Authors: Karen Hesse
Tags: #Juvenile Fiction, #Historical, #United States, #20th Century, #Social Issues, #Self-Esteem & Self-Reliance, #Stories in Verse, #19th Century
While we sat
taking our six-weeks test,
the wind rose
and the sand blew
right through the cracks in the schoolhouse wall,
right through the gaps around the window glass,
and by the time the tests were done,
each and every one of us
was coughing pretty good and we all
needed a bath.
I hope we get bonus points
for testing in a dust storm.
April 1934
Ma says,
everything we lost
when the banks closed
’cause they didn’t have enough cash to go around,
all the money that’s ours
is coming back to us in full.
Good.
Now we have money for a doctor
when the baby comes.
April 1934
County Agent Dewey
had some pretty bad news.
One quarter of the wheat is lost:
blown away or withered up.
What remains is little more than
a wisp of what it should be.
And every day we have no rain,
more wheat dies.
County Agent Dewey says, “Soon
there won’t be enough wheat
for seed to plant next fall.”
The piano is some comfort in all this.
I go to it and I forget the dust for hours,
testing my long fingers on wild rhythms,
but Ma slams around in the kitchen when I play
and after a while she sends me to the store.

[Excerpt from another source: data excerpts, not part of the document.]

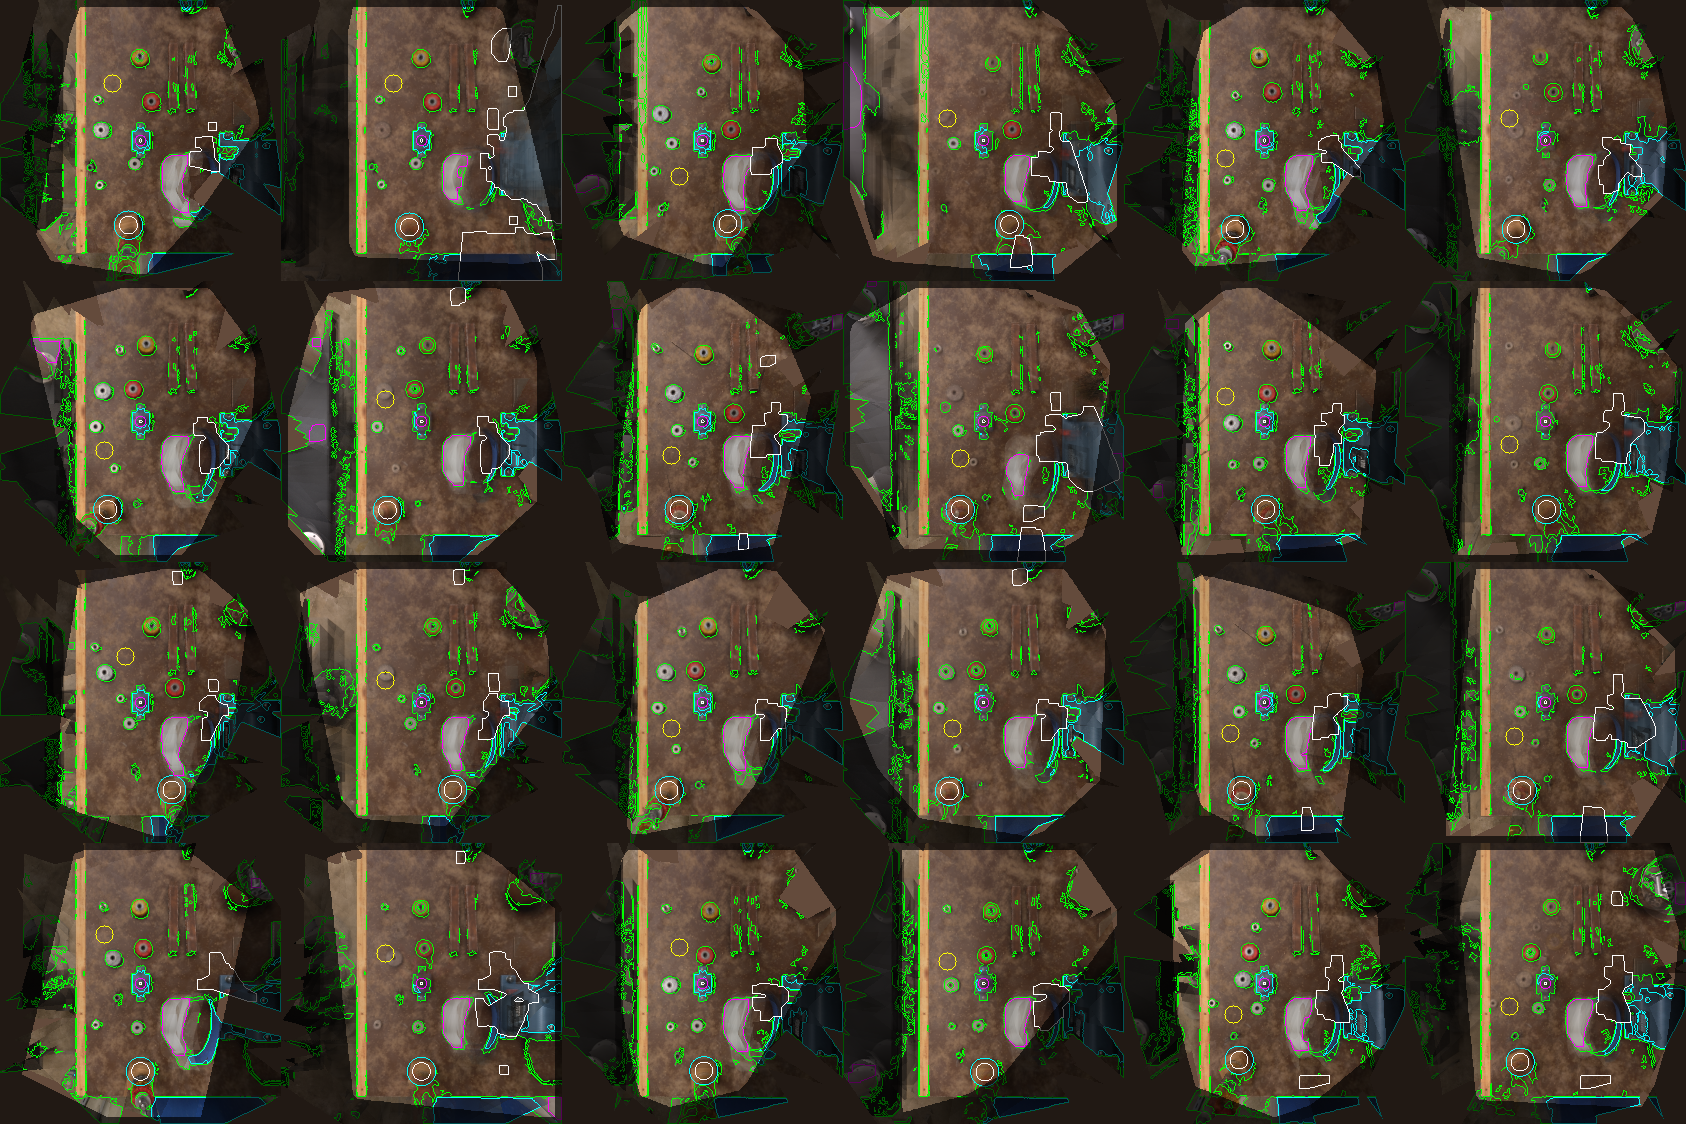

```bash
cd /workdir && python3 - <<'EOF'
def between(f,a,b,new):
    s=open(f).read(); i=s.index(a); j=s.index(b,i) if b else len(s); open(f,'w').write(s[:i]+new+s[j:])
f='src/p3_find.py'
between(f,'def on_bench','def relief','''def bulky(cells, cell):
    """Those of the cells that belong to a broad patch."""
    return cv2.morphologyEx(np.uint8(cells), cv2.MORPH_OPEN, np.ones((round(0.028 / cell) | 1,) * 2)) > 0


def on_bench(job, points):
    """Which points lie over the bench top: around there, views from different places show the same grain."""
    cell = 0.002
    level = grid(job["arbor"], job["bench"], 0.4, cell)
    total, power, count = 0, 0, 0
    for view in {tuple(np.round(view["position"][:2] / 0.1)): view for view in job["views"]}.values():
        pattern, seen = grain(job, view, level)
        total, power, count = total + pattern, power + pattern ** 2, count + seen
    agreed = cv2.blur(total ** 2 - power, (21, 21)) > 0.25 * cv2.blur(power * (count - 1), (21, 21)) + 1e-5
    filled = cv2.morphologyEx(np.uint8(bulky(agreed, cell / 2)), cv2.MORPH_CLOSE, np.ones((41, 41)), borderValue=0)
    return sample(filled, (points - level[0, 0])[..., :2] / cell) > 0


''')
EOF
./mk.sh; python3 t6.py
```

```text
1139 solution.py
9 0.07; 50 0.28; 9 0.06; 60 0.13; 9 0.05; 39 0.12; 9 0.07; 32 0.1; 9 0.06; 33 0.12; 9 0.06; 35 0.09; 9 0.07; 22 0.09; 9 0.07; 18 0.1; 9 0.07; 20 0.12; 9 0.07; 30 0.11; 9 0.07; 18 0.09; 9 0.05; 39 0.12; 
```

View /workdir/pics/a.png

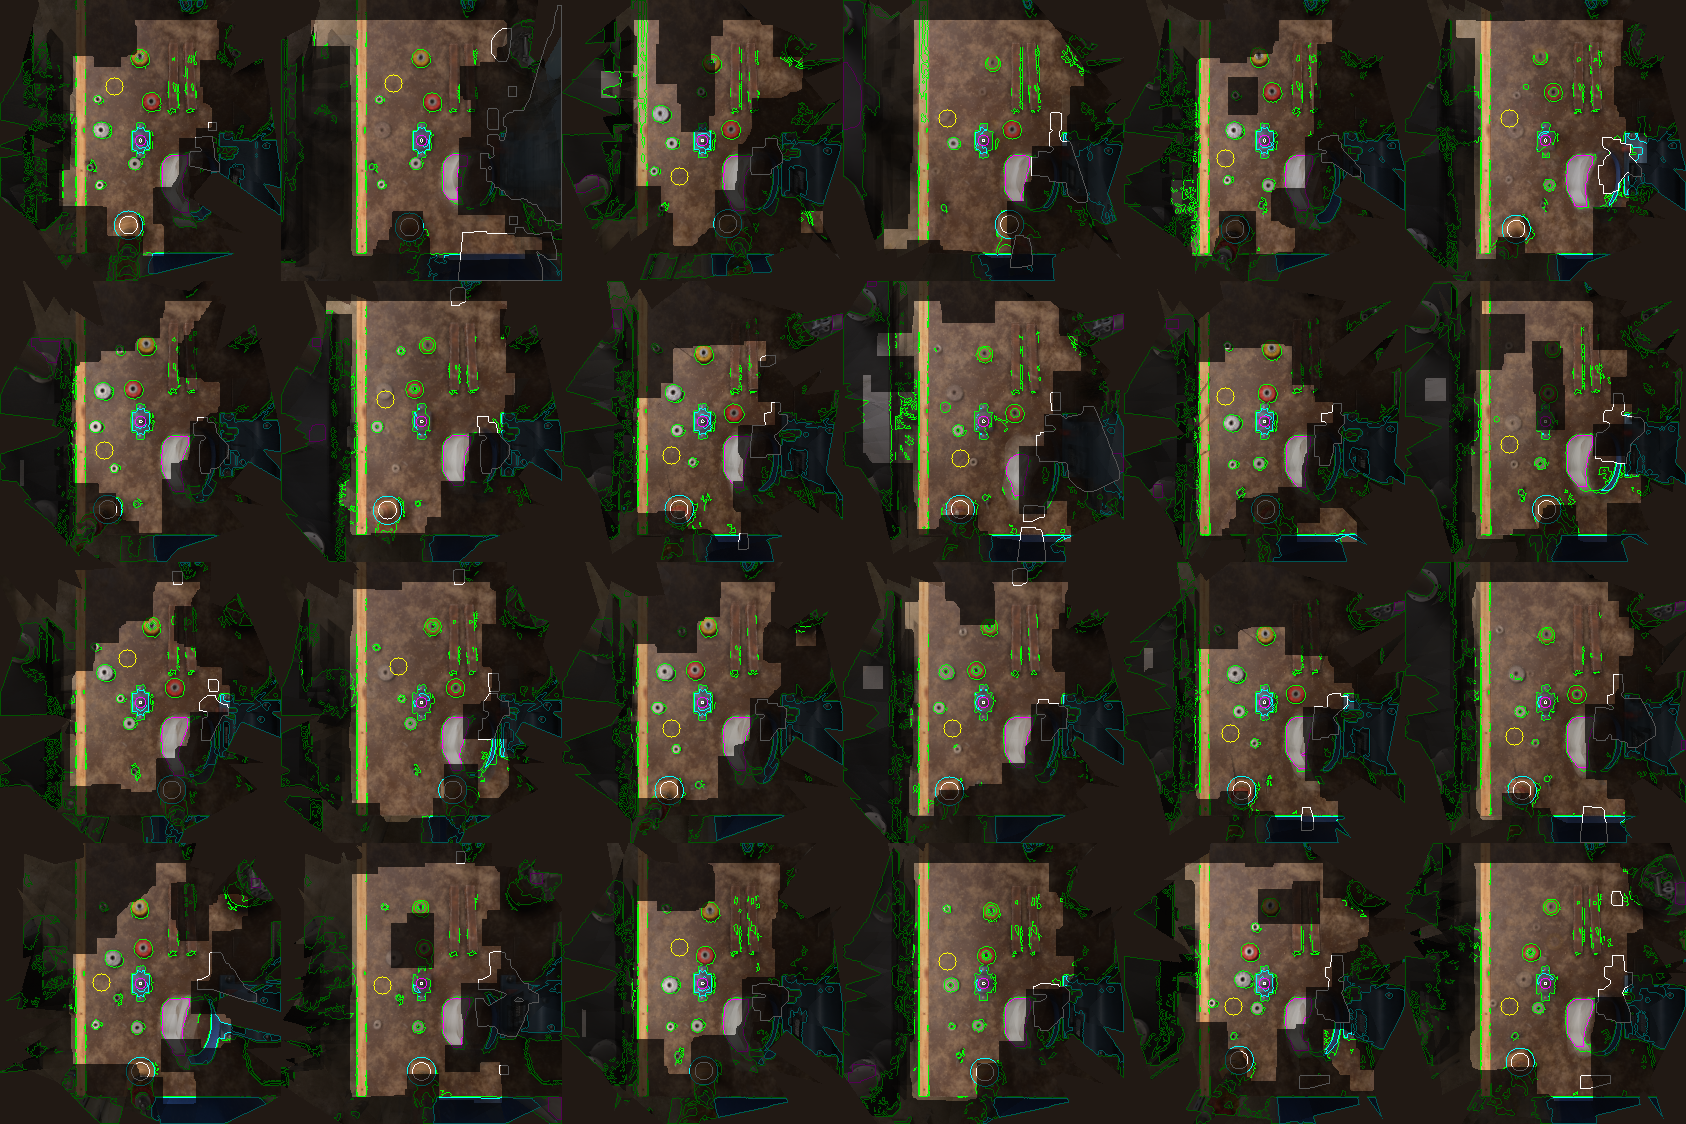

Joe De La Flor doesn’t see me pass him by;
he rides his fences, dazed by dust.
I wince at the sight of his rib-thin cattle.
But he’s not even seeing them.
I look at Joe and know our future is drying up
and blowing away with the dust.
April 1934
Ma says,
“Try putting in a pond, Bayard.
We can fill it off the windmill.
We’ve got a good well.”
Daddy grumbles, “The water’ll seep
back into the ground
as fast as I can pump it, Pol.
We’ll dry up our well
and then we’ll have nothing.”
“Plant some other things, then,” Ma says.
“Try cotton,
sorghum. If we plant the fields in different crops,
maybe some will do better,
better than wheat.”
Daddy says,
“No.
It has to be wheat.
I’ve grown it before.
I’ll grow it again.”
But Ma says, “Can’t you see
what’s happening, Bayard?
The wheat’s not meant to be here.”
And Daddy says,
“What about those apple trees of yours, Pol?
You think they are?
Nothing needs more to drink than those two.
But you wouldn’t hear of leveling your apples,
would you?”
Ma is bittering. I can see it in her mouth.
“A pond would work,” she says,
sounding crusty and stubborn.
And Daddy says, “Look it, Pol, who’s the farmer?
You or me?”
Ma says,
“Who pays the bills?”
“No one right now,” Daddy says.
Ma starts to quaking but she won’t let Daddy see.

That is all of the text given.